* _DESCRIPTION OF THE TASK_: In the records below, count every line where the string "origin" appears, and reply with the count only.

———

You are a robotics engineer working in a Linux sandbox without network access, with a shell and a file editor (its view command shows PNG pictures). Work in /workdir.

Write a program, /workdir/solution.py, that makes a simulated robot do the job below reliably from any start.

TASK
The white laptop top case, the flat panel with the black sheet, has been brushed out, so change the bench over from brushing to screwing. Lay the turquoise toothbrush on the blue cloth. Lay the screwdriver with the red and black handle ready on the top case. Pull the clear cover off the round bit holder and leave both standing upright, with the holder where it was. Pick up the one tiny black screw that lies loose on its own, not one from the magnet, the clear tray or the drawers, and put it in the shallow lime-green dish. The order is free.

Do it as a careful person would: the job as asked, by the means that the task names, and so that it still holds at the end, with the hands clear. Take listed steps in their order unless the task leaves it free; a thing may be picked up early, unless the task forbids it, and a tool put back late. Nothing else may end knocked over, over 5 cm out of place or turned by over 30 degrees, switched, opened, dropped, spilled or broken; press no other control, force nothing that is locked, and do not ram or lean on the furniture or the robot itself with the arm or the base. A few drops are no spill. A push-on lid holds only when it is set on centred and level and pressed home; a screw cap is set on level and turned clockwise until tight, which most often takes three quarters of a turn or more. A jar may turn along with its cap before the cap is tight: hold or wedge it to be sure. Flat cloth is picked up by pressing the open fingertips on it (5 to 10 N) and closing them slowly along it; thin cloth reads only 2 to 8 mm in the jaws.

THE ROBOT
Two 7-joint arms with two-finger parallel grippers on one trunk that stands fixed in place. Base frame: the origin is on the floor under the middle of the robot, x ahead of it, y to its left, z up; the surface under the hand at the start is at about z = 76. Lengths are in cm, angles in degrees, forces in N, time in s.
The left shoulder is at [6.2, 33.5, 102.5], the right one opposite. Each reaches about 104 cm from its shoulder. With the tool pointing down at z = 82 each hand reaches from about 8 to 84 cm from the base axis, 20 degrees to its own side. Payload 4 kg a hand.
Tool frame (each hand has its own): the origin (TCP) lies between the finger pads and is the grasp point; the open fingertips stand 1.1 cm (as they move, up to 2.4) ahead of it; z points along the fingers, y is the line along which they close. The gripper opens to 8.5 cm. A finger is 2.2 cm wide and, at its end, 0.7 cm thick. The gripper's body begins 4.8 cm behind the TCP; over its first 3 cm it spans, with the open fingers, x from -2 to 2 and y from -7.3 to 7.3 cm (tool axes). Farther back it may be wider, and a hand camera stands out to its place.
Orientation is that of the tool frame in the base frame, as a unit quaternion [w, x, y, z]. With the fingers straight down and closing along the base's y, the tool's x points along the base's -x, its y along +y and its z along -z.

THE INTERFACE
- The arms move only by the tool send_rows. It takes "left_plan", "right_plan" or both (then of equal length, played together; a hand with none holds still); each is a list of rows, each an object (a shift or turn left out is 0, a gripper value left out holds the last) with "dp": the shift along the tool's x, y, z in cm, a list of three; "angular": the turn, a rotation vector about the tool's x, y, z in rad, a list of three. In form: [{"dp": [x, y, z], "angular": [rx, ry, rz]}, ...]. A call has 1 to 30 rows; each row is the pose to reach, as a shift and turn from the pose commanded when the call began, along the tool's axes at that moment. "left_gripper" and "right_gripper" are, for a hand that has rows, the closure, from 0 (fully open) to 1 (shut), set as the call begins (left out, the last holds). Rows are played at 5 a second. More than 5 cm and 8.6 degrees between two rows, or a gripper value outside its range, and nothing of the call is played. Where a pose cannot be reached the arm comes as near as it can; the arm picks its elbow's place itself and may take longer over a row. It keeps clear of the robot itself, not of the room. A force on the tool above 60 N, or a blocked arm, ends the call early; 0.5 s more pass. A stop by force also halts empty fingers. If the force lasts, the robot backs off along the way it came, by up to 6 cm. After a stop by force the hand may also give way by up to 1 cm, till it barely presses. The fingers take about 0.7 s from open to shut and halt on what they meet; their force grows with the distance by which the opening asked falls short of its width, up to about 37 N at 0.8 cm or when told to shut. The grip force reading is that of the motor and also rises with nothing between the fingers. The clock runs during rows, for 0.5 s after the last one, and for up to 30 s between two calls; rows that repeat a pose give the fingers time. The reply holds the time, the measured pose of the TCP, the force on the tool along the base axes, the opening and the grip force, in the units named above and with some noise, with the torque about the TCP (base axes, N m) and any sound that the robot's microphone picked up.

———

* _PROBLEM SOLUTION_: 2